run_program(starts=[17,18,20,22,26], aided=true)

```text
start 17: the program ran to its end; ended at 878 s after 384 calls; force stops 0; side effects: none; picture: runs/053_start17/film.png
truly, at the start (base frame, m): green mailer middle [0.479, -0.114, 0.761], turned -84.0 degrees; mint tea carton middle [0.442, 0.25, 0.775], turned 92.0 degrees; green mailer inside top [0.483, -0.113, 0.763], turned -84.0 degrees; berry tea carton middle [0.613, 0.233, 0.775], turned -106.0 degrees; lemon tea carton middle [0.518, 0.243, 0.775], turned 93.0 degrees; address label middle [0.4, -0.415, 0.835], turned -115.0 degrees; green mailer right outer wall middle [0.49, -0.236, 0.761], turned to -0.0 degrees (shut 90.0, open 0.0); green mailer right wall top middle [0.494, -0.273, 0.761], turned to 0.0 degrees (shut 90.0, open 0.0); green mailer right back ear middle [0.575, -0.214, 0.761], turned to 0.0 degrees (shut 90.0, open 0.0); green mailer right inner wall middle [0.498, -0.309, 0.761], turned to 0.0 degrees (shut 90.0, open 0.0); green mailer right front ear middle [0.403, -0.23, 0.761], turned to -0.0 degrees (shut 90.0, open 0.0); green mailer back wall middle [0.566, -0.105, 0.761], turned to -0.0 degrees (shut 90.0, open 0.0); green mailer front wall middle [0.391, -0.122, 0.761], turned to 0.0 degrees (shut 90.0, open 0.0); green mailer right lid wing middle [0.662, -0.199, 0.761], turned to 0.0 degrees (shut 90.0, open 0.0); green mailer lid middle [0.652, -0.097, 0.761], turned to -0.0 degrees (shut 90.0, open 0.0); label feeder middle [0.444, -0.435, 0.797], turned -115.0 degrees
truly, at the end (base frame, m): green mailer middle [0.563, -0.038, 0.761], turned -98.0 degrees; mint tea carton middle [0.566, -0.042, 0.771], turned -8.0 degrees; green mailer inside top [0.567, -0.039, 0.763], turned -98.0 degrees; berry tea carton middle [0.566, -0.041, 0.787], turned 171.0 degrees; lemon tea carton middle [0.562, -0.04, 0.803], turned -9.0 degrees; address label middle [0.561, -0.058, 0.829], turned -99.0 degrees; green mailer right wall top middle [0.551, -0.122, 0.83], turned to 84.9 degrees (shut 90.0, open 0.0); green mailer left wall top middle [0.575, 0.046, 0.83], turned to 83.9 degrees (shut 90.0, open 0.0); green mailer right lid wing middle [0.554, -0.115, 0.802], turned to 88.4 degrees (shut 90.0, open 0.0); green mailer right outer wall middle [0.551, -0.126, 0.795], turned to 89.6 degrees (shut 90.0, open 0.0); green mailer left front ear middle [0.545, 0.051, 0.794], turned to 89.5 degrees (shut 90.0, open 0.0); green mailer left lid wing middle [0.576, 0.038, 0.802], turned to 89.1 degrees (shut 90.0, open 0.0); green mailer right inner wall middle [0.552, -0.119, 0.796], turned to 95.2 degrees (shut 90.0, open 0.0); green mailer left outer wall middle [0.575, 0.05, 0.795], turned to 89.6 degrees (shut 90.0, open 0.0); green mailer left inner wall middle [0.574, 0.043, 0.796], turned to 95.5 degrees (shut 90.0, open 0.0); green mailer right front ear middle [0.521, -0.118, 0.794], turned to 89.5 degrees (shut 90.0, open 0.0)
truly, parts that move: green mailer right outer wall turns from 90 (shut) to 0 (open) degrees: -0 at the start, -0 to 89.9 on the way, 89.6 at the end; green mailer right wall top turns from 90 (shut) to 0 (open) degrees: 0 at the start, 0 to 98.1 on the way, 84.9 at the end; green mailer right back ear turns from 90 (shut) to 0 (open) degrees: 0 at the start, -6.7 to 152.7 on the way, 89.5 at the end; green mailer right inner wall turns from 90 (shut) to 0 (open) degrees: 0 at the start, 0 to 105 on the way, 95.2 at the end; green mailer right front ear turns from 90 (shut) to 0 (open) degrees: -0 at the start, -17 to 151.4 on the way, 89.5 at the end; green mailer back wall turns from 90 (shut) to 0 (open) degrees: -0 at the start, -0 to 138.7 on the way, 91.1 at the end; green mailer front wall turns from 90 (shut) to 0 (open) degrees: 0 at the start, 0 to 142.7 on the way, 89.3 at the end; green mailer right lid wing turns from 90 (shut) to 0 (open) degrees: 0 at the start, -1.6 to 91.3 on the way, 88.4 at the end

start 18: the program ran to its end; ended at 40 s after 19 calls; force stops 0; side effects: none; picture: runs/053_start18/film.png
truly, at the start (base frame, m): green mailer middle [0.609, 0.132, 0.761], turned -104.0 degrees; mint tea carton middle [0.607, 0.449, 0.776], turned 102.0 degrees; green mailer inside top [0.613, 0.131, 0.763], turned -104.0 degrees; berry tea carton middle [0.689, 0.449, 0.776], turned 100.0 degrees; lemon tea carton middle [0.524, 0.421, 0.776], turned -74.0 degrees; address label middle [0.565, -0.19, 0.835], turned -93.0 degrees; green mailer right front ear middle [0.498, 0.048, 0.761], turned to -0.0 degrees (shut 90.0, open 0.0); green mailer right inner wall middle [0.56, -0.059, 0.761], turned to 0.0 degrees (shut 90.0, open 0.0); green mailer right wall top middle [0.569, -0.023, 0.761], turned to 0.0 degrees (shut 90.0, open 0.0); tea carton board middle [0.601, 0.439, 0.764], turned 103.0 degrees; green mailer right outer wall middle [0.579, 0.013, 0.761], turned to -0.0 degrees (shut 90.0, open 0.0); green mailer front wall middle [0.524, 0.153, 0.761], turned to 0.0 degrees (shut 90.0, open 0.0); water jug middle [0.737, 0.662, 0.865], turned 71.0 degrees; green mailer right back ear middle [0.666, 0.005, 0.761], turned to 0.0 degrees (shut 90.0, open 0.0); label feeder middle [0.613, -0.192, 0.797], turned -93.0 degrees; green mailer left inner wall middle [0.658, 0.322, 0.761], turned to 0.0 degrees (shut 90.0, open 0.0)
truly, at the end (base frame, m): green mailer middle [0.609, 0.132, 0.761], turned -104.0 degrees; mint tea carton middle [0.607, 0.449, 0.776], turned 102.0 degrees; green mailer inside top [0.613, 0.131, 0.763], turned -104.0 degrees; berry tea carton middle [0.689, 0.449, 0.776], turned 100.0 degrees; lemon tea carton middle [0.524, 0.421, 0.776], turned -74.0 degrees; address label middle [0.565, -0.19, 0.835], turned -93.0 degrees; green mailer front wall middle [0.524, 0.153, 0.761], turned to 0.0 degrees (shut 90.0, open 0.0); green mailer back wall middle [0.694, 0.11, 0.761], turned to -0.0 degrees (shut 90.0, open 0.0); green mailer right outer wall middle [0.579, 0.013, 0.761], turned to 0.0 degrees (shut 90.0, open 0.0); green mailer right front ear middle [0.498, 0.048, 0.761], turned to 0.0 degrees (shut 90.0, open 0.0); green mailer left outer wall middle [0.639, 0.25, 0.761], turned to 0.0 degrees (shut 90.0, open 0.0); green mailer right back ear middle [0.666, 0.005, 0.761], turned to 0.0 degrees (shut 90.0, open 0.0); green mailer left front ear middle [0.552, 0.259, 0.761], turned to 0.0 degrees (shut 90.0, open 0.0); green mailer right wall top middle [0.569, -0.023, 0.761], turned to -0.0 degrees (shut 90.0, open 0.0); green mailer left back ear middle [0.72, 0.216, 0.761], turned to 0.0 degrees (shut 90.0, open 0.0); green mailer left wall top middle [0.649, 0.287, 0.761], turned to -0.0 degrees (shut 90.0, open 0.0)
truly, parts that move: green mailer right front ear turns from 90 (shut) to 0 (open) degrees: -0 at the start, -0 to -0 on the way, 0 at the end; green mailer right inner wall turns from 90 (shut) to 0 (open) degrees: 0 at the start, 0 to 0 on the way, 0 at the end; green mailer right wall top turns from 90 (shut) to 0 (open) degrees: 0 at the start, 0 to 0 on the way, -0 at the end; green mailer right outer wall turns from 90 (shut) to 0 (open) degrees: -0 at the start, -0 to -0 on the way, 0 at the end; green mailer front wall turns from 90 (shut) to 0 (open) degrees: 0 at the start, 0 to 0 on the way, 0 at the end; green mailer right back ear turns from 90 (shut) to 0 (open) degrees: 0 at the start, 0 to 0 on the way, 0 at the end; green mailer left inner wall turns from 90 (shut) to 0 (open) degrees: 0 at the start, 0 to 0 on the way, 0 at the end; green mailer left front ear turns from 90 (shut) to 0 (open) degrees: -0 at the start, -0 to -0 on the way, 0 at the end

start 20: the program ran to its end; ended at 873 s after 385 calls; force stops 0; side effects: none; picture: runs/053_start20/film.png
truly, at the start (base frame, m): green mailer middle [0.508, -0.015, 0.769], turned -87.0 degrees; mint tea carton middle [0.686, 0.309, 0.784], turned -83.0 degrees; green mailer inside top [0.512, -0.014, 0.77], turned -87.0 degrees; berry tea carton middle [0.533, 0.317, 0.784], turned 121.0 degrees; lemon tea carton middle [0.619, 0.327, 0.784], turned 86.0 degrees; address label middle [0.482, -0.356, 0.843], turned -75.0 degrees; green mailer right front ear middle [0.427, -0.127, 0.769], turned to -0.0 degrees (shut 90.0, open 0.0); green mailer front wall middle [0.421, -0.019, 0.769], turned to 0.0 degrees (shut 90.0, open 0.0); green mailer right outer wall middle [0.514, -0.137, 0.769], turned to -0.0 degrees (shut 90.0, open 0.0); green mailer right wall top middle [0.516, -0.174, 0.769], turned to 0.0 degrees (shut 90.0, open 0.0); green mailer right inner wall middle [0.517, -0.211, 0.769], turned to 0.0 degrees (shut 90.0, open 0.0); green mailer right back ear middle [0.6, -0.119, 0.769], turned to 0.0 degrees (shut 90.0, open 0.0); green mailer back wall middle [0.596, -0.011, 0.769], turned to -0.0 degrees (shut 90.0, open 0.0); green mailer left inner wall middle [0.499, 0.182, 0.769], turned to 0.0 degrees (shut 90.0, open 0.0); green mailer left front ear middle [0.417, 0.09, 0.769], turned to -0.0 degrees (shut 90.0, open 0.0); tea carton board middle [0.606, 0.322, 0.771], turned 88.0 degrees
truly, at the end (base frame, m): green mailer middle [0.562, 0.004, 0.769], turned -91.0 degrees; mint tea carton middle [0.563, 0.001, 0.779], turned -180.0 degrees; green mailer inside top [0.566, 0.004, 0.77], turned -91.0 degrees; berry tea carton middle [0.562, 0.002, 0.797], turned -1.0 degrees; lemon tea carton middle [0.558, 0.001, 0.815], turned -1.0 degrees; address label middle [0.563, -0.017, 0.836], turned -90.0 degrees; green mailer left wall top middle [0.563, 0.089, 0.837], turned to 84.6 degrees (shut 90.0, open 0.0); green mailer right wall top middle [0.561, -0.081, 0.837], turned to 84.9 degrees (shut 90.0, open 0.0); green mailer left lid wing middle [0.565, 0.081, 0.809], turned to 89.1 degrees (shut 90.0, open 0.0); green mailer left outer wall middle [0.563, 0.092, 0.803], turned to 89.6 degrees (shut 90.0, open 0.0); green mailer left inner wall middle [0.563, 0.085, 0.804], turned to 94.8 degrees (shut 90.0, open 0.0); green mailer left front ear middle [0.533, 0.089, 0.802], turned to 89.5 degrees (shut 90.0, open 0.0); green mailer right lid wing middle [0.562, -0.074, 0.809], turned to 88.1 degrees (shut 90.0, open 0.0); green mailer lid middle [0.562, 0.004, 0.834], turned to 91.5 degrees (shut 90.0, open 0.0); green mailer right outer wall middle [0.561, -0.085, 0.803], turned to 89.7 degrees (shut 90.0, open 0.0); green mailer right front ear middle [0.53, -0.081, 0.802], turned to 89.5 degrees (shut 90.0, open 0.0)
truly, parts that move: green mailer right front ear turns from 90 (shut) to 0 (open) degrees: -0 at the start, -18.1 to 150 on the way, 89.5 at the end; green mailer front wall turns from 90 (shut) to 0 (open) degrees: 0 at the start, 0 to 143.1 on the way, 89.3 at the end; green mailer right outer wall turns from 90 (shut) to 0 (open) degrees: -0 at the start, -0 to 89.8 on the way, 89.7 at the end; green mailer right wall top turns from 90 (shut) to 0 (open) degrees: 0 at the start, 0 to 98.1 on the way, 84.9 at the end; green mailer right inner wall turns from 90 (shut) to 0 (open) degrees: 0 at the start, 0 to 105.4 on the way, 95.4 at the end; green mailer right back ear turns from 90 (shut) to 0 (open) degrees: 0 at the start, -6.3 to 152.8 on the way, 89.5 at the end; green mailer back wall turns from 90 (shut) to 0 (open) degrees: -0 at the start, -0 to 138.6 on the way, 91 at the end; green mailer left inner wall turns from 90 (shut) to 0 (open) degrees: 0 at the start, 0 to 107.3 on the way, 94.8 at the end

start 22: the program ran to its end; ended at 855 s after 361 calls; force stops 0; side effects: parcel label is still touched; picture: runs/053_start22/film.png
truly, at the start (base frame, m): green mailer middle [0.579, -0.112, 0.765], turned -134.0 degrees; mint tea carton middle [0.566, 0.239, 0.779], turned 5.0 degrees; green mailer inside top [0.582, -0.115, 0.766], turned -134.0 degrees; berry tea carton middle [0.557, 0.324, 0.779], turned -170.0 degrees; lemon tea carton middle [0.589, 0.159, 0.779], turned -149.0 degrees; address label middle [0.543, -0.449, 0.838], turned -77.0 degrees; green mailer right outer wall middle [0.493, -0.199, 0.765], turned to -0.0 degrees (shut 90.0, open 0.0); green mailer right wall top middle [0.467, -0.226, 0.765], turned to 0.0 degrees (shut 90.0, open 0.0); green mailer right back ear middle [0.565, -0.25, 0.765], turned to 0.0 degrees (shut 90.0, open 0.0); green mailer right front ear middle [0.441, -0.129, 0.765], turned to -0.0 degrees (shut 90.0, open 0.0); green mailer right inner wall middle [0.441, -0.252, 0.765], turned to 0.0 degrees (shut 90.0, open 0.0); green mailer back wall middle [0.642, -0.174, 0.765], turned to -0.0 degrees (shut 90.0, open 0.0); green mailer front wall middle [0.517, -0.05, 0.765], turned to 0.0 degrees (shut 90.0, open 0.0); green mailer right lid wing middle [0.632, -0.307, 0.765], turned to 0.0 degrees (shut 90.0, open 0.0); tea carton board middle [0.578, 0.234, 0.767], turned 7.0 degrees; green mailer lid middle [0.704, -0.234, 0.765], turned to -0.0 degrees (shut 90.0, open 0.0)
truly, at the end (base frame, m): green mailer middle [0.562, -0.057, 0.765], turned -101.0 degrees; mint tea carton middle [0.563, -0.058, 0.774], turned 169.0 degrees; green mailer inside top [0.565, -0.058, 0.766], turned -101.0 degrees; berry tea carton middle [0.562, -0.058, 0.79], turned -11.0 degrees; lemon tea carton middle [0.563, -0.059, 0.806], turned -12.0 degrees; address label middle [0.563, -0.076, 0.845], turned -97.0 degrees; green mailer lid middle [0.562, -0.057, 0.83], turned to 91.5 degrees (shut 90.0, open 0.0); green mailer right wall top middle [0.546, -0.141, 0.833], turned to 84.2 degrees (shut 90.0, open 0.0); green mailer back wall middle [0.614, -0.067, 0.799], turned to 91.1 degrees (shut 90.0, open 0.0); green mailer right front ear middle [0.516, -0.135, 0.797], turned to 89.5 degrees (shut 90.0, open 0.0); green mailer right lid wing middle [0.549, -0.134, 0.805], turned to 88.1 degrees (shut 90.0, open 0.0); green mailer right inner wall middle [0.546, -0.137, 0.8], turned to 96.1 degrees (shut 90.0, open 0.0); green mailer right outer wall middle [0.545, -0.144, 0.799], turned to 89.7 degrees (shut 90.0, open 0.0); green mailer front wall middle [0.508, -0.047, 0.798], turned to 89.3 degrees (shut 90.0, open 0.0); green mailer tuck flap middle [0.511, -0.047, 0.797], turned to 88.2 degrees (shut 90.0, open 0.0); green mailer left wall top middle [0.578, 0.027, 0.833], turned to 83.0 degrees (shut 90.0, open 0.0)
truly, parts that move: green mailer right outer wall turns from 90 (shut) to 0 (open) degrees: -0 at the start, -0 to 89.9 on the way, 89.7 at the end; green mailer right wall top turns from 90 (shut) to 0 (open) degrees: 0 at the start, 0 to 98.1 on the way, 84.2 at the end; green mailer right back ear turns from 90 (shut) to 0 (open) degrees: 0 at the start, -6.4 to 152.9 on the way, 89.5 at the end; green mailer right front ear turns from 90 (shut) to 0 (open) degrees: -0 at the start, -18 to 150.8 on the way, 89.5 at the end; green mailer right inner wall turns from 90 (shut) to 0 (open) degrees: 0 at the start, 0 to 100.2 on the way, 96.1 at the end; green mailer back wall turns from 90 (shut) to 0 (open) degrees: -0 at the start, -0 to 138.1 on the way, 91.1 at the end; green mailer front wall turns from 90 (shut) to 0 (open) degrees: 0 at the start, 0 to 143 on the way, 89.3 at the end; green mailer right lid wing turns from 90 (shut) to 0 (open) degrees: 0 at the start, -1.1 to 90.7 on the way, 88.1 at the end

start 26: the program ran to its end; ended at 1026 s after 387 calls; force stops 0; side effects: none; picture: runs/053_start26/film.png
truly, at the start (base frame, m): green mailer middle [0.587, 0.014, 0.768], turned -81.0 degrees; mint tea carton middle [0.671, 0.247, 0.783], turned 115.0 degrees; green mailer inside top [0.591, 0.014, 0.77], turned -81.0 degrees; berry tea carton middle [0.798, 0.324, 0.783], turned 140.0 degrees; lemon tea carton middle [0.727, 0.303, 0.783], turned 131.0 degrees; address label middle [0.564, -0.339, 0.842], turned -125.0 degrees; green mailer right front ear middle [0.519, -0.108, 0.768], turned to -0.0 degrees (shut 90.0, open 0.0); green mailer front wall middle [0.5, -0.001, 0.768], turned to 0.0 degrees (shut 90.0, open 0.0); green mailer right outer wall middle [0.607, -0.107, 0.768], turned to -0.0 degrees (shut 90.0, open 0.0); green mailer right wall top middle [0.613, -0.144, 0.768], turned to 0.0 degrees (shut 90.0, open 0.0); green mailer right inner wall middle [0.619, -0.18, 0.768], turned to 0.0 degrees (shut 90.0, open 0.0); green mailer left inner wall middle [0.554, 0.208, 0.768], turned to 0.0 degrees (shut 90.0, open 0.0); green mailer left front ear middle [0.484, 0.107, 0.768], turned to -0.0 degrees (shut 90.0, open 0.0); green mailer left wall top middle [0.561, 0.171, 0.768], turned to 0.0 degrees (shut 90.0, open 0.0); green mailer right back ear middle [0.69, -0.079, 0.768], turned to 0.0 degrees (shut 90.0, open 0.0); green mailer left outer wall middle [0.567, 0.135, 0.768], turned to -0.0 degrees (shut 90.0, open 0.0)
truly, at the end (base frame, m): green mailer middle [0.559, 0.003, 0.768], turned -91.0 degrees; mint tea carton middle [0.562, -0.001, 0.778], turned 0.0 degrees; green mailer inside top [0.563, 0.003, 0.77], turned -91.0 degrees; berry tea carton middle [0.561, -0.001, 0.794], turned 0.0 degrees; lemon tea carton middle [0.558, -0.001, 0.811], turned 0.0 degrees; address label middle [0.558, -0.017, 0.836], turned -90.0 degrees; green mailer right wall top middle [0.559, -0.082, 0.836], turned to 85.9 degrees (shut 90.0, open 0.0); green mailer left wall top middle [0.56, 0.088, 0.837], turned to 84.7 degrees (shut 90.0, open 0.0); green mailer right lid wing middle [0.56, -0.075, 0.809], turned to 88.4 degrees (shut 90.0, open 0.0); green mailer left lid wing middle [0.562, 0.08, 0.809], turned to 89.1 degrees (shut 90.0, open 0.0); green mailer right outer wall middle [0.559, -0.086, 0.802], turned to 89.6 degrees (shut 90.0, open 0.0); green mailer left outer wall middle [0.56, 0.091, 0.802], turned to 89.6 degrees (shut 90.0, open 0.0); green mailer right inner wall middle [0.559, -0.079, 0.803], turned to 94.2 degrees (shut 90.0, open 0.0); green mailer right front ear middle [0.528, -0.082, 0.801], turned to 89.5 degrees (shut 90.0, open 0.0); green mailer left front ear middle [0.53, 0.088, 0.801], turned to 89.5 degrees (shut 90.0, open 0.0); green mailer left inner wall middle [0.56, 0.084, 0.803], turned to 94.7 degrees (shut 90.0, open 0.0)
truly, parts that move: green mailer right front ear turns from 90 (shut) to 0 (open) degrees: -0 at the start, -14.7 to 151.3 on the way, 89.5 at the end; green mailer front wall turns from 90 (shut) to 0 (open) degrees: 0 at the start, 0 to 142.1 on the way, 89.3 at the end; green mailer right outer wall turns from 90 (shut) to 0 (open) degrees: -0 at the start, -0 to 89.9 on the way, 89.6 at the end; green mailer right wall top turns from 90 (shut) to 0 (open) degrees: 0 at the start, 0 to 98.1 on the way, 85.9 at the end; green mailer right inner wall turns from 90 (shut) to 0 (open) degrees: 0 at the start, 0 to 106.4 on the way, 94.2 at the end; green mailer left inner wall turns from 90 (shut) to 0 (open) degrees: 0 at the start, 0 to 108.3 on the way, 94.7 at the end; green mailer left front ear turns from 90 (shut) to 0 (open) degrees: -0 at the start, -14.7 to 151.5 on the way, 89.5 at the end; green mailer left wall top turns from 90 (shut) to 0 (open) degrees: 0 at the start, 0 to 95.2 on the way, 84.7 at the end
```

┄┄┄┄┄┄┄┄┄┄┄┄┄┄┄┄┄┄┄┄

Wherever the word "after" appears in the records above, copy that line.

start 17: the program ran to its end; ended at 878 s after 384 calls; force stops 0; side effects: none; picture: runs/053_start17/film.png
start 18: the program ran to its end; ended at 40 s after 19 calls; force stops 0; side effects: none; picture: runs/053_start18/film.png
start 20: the program ran to its end; ended at 873 s after 385 calls; force stops 0; side effects: none; picture: runs/053_start20/film.png
start 22: the program ran to its end; ended at 855 s after 361 calls; force stops 0; side effects: parcel label is still touched; picture: runs/053_start22/film.png
start 26: the program ran to its end; ended at 1026 s after 387 calls; force stops 0; side effects: none; picture: runs/053_start26/film.png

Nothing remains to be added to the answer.